George S. Canellos, co-director of the SEC’s Enforcement Division

WASHINGTON — The Securities and Exchange Commission has charged Detroit-based Ambassador Capital Management and portfolio manager Derek Oglesby with fraud for investing in risky securities and passing them off to investors, including municipalities, as safe money market funds.

The SEC’s administrative proceeding stems from a November 2011 investigation that was part of “an ongoing analysis of money market fund data” by the SEC’s investment management division, the commission said.

The complaint alleges that ACM violated the Investment Advisors and Investment Company Acts of 1940 and that Oglesby aided and abetted the violations with false statements to trustees of the Ambassador Money Market Fund about the riskiness of securities in the fund’s portfolio, as well as the fund’s diversification and exposure to the 2011 Eurozone crisis.

The SEC conducted the 2011 compliance examination of AMMF after noticing the fund had been consistently outperforming other prime money market funds, the SEC complaint states. Money market funds are often appealing investment vehicles for local governments, who can take advantage of the liquidity  they provide to meet payroll and other short-term obligations. AMMF was designed to appeal to Michigan municipalities, and at times more than half of the shareholders’ investments in AMMF came from just local governments; Detroit and Washtenaw County.

The fund was governed by a board of trustees that granted responsibility of AMMFs day-to-day management to ACM. The board instructed ACM to purchase only securities with minimum credit risk, as required by Rule 2a-7 of the Investment Company Act. However, ACM violated this provision in two ways, the SEC said.

“First, ACM exceeded its own maturity restrictions for securities held in AMMF’s portfolio,” the SEC order alleges. “Second, ACM purchased securities for AMMF without making a determination that the security posed a ‘minimal credit risk.’”
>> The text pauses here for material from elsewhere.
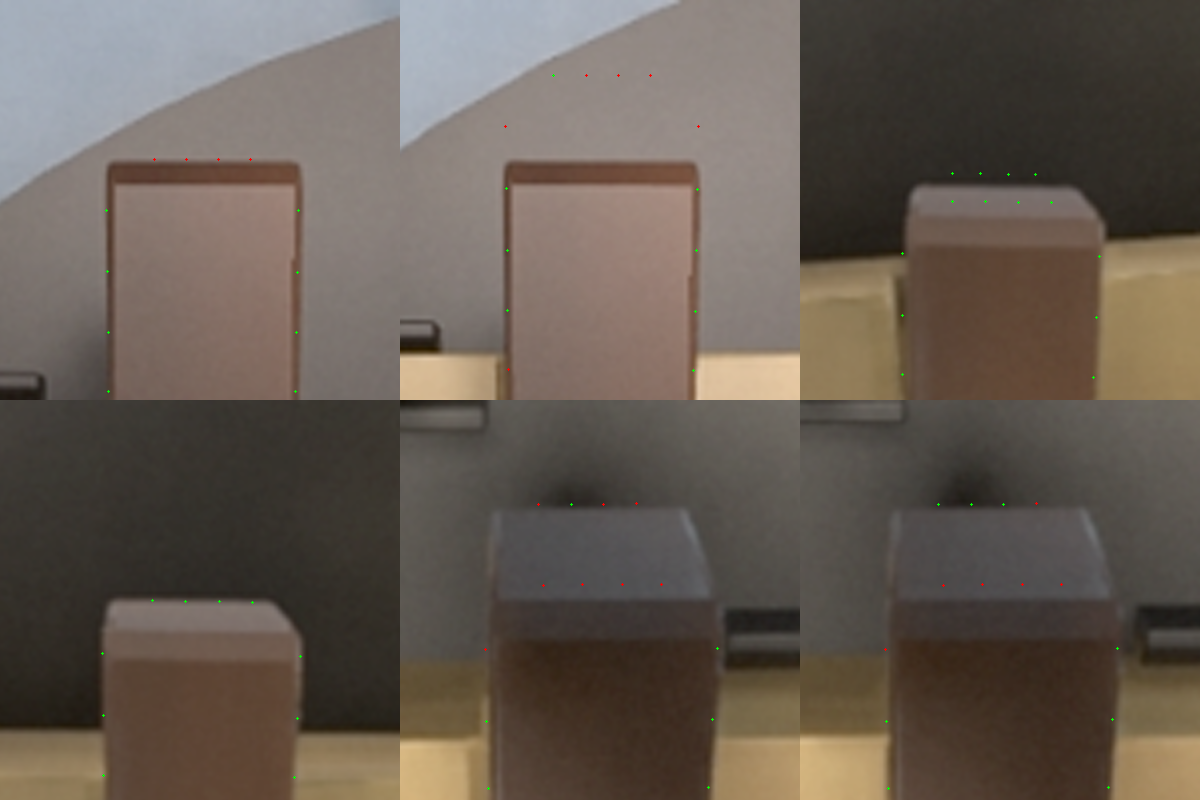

ACM never disclosed to the board that it was sometimes buying securities with maturities exceeding the firm’s own operational guidelines, the SEC said, and Oglesby never mentioned it in regular reports to the board. To comply with Rule 2a-7, a money market fund must make a written record of its analysis and determination that a portfolio security presents minimal credit risk, and retain the written record for at least three years. ACM’s own policies and procedures echoed this requirement, the SEC noted. However, in 2009 and 2010, the firm’s analysts determined it held more than 50 securities with more than minimal credit risk.

Oglesby also misled the board by claiming the fund had “minimal” exposure to troubled European markets in 2011, even though ACM purchased Italian-affiliated asset-backed paper for AMMF throughout 2011, representing 9% of its portfolio.

“Money market fund managers must not hide the ball from a fund’s board,” said George S. Canellos, co-director of the SEC’s Enforcement Division.  “Ambassador Capital Management and Oglesby weren’t truthful about whether securities in the portfolio threatened to destabilize the fund, and they failed to operate under the strict conditions designed for money market fund managers to limit risk exposure and maintain a stable price.”

ACM committed further violations by failing to diversify the portfolio enough to mitigate risk and by failing to do appropriate stress testing, the SEC found.

A hearing will take place before an administrative law judge in the next 30-60 days. The SEC has asked the ALJ to consider whether the firm and Oglesby should be fined or required to disgorge ill-gotten gains, as well as whether a cease and desist order should be imposed on them to prevent them from committing further violations.